Discussion in 'Visual Effect Graph' started by Sooly, Apr 19, 2023.

  1. Sooly

    Sooly

    Joined:
    Jan 28, 2021
    Posts:
    19
    As per title - I add Orient: Along Velocity to my Output Particle Mesh and particles are rotated to some strange cross-product of velocity and camera facing. Same setup works perfectly fine with Output Particle Line.
    It looks a bit as the meshes try to compensate for perspective and follow velocity vector in screen-space.
    Is it an expected behaviour and I should use Advanced or am I missing some additional setting?
    It's VFX Graph 10.10.1 in 2020.3.25f1.

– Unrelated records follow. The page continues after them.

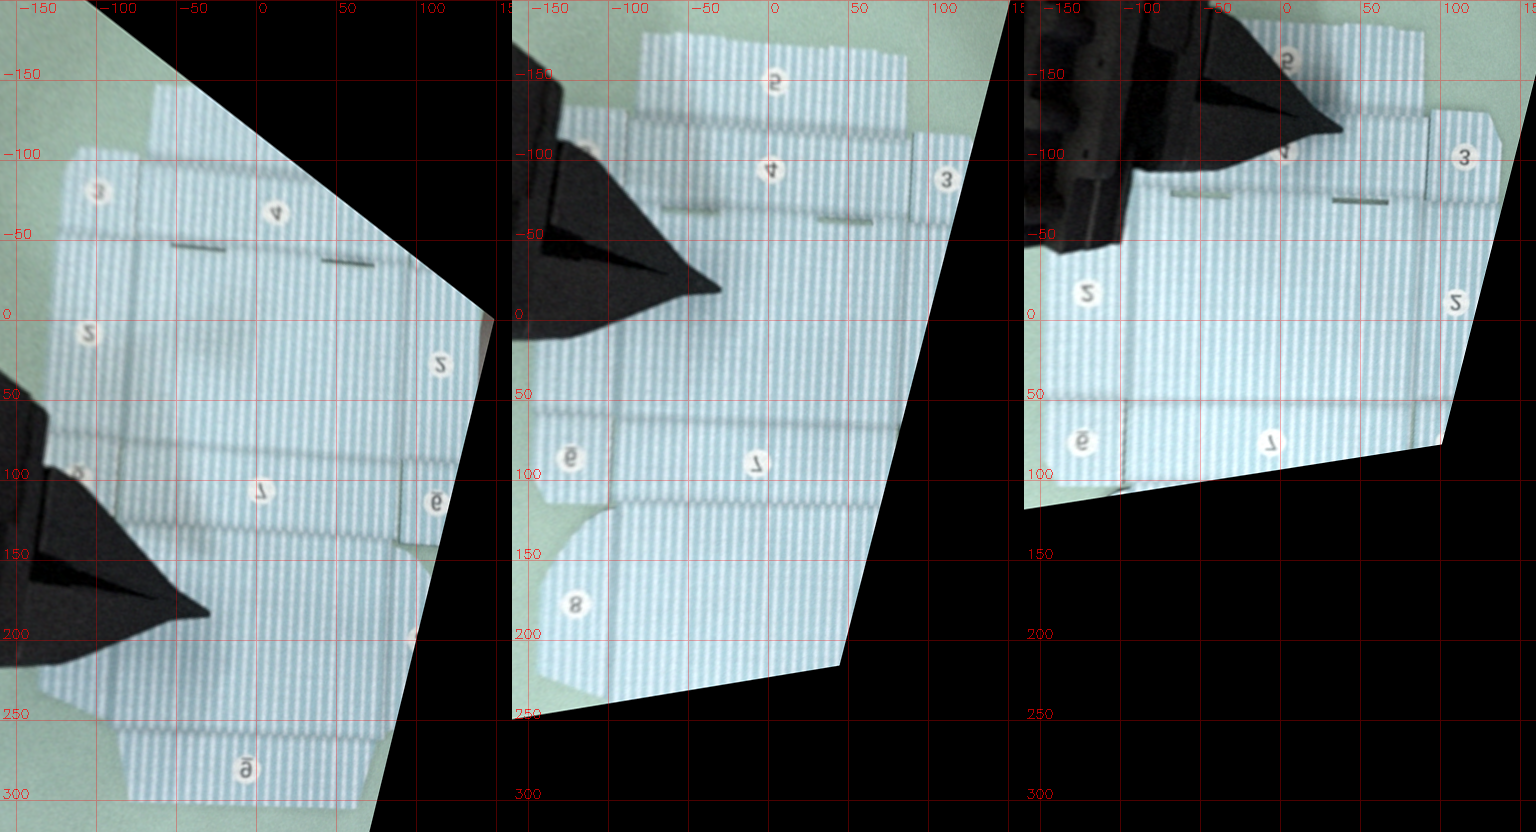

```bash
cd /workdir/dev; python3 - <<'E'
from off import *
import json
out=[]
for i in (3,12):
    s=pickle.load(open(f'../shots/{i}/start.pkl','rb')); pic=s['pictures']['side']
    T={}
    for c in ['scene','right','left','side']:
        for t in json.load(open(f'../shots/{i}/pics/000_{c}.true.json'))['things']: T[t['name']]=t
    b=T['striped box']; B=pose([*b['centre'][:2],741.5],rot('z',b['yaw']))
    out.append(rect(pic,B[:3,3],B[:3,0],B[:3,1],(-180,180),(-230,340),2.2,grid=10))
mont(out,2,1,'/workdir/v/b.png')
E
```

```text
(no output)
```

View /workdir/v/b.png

    Recording of that behaviour: https://drive.google.com/file/d/1NbIFHdGFRIoh7NPhClkvLlnXvonfiYkx/view?usp=sharing
    Output setup:
    upload_2023-4-19_12-39-59.png
     
    Last edited: Apr 19, 2023
  2. Sooly

    Sooly

    Joined:
    Jan 28, 2021
    Posts:
    19
    Nevermind, I just realized I skipped a part of a sentence in the documentation. :)
    Can be closed.
     
    OrsonFavrel likes this.
  3. OrsonFavrel

    OrsonFavrel

    Unity Technologies

    Joined:
    Jul 25, 2022
    Posts:
    218
    Usually, to properly orient a Mesh, you need at least two vectors. A "Facing" vector and an "Alignment" vector.
    The "Orient along Velocity" is aligning the mesh along the "Velocity" but "Facing" is still relative to the viewPosition.
    This is usually what you'll want for Flat Billboard quad:

    The "Orient to Velocity" computed source code:

    axisY = normalize(velocity);
    axisZ = position - GetViewVFXPosition();
    axisX = VFXSafeNormalizedCross(axisY, axisZ, float3(1,0,0));
    axisZ = cross(axisX,axisY);


    So we need two vectors and the third one is going to be "derived" from those with a cross product by the "Orient Block":

    houdini_x8rbwvf9YZ.gif
    A Forward Vector (Blue) an Up Vector (Green) and side Vector (red) use to orient a mesh along a Path.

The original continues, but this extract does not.